Более того, уместно говорить, что в результате серии успешных мутаций может меняться характер не только отдельного общества, но и ход истории в целом. Именно это произошло и происходит в последние четыреста лет. Как указывают многие современные ученые, западноевропейский капитализм есть следствие целой серии успешных социальных мутаций, породивших социальную форму принципиально отличную от форм существовавших ранее. Эффективность и мощь этой формы такова, что ход человеческой истории был изменен в корне. В некотором роде, по масштабу и значимости это событие можно сравнить с возникновением homo sapiens на Земле (которое, кстати, тоже было следствием серии мутаций). В тот момент, когда возник homo sapiens, почти все остальные формы жизни на Земле фактически были приговорены – рано или поздно они подвергнутся уничтожению, либо будут существовать как подчиненные формы или преобразованные. То же в случае и с капитализмом. Можно сказать, что в тот момент, когда капитализм обозначился в одном из регионов мира как сложившаяся социальная форма, все остальные социальные формы на земле были приговорены. Их удел – либо изменение в сторону капитализма, либо гибель.

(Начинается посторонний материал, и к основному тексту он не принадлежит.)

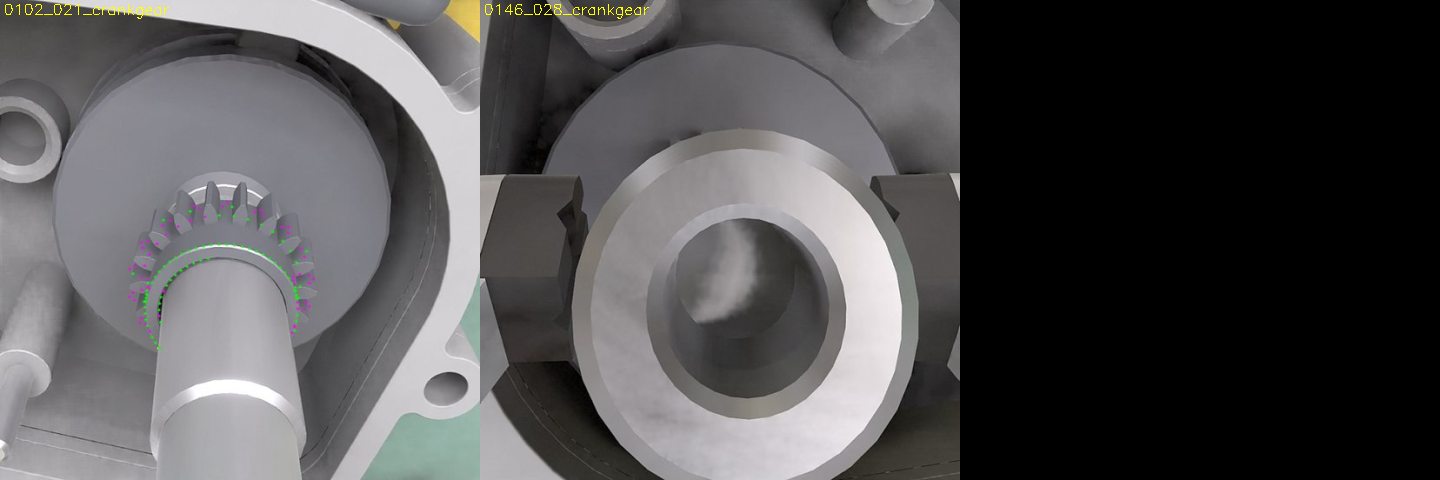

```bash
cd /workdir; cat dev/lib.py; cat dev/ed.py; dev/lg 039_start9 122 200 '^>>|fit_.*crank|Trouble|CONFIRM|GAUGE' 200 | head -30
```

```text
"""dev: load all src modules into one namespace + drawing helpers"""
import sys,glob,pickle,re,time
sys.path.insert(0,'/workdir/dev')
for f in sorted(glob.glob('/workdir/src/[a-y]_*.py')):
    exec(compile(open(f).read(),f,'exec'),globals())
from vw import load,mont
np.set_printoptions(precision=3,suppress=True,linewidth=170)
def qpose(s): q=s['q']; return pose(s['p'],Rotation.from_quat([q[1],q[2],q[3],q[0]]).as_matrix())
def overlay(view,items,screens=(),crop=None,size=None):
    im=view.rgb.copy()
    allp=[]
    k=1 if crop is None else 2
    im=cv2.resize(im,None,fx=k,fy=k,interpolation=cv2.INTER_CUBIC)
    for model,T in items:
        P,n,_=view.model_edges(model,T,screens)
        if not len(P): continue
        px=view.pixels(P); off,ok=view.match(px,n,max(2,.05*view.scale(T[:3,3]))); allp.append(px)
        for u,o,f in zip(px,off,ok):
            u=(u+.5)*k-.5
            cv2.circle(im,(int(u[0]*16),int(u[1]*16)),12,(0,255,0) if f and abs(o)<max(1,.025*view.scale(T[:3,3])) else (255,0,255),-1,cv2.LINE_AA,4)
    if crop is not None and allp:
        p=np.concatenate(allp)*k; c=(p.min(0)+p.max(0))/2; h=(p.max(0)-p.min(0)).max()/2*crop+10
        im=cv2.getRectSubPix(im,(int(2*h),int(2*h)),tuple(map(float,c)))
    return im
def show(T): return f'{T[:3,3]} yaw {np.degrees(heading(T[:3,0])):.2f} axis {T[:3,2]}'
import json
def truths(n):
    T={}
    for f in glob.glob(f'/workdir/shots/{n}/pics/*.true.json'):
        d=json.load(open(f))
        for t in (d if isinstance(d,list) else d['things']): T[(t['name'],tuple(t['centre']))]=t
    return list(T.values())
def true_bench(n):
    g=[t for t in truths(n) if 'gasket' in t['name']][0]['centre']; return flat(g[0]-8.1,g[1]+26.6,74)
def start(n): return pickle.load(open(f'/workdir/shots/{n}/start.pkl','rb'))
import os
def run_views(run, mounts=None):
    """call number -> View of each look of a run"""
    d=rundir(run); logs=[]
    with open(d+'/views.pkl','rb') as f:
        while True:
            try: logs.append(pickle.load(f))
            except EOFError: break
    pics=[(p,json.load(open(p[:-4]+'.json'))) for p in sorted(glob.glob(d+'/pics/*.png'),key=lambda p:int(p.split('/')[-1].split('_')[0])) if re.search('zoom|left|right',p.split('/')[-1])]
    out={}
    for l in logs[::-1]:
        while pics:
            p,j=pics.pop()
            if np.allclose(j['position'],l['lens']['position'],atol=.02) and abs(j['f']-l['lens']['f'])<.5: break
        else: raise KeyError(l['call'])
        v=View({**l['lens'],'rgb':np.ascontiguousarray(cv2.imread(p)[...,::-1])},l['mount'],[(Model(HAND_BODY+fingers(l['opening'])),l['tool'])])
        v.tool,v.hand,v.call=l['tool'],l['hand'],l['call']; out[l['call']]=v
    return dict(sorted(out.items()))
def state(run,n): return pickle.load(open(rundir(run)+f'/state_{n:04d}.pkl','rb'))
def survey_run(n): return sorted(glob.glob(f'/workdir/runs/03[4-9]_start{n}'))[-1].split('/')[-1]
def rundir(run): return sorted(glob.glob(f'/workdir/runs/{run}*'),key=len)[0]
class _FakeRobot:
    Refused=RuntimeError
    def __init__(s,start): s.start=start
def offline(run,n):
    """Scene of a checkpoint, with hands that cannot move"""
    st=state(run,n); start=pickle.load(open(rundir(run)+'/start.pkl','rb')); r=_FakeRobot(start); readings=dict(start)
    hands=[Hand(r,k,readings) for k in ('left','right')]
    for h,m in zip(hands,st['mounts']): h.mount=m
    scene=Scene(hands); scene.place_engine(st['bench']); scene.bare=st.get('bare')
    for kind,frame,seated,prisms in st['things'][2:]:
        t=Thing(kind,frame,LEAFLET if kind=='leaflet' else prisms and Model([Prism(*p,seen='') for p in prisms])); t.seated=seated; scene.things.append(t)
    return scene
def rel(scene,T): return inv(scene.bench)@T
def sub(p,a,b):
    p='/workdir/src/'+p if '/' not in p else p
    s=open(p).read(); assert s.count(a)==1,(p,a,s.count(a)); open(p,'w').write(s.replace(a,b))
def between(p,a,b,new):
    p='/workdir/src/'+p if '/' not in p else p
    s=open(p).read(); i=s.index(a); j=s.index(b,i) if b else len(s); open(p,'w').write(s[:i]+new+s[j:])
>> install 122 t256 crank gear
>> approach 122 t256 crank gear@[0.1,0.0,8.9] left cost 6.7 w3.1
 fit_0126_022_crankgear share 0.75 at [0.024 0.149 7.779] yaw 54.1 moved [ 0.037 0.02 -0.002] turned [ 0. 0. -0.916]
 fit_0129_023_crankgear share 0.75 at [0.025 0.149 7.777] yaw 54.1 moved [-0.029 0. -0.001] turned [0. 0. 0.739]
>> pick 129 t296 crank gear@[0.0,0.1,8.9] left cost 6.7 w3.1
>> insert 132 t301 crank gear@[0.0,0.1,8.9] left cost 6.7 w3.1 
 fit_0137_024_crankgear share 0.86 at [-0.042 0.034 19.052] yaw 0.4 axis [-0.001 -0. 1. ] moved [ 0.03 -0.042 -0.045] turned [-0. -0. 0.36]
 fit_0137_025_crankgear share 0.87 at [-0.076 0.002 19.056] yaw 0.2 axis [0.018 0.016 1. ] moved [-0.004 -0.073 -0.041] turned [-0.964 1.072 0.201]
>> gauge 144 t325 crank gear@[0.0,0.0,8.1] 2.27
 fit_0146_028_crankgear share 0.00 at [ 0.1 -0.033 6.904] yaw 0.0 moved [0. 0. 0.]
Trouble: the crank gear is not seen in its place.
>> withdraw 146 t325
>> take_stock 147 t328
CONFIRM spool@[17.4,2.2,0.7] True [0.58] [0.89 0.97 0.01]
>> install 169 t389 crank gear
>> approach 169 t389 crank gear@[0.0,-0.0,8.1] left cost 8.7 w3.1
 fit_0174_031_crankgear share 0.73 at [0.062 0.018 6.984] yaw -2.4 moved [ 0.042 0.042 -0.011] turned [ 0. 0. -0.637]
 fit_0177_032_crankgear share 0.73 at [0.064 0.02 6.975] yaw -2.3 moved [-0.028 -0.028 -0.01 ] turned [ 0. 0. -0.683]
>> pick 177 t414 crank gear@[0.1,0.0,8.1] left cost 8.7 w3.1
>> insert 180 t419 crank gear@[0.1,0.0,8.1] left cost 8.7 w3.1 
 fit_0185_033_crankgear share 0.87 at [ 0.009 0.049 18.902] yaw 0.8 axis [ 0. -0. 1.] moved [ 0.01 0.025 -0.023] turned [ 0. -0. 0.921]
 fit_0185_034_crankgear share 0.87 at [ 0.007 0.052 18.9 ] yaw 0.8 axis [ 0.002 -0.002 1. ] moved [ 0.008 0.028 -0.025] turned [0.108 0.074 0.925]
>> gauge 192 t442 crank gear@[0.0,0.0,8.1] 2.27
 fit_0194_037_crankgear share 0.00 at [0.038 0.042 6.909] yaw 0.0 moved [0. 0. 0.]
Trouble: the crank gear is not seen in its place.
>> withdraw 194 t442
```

Другой яркий пример социальной мутации – монотеизм иудаизма и христианства. Иудаизм возник как ярко выраженная мутация традиционной религиозной формы древних обществ. Все исследователи отмечают нетипичность этого «монотеизма избранных». Но при этом данная форма тысячелетие существовала как периферийная. И только серия новых, крайне эффективных мутаций привела к тому, что «монотеизм избранных» стал господствующей религиозной формой мирового масштаба.
Впрочем, разговор о механизме социальных мутаций требует отдельного исследования. Пока же мы должны отметить губительность этого комплекса идей для любого тотального детерминистского объяснения социальной реальности. Либо мы говорим о естественно-историческом характере развития обществ, осуществляемом через перманентные мутации, так что конечный итог никогда не известен, либо вещаем об истории как поэтапном развертывании «сакрального» смысла. Очевидно, что первое более согласуется с духом современной науки.